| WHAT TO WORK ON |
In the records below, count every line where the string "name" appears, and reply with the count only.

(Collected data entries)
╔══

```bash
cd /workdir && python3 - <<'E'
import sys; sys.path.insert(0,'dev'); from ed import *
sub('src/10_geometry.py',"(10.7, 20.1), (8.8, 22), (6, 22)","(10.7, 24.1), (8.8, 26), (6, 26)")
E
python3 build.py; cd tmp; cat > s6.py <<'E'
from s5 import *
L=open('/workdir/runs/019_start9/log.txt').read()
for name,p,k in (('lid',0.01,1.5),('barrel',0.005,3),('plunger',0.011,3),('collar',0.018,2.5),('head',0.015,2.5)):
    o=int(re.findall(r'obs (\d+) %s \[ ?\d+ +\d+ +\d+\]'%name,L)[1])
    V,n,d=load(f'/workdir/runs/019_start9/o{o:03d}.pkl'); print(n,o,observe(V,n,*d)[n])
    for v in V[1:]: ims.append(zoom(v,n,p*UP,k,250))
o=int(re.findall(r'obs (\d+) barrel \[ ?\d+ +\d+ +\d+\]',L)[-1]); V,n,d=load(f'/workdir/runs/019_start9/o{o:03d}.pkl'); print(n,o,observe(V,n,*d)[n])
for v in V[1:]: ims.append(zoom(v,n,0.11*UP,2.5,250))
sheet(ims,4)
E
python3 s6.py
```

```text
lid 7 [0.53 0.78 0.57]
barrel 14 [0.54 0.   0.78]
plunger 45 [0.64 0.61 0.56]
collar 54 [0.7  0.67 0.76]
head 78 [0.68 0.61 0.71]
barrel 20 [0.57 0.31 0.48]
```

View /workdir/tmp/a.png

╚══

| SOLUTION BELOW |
2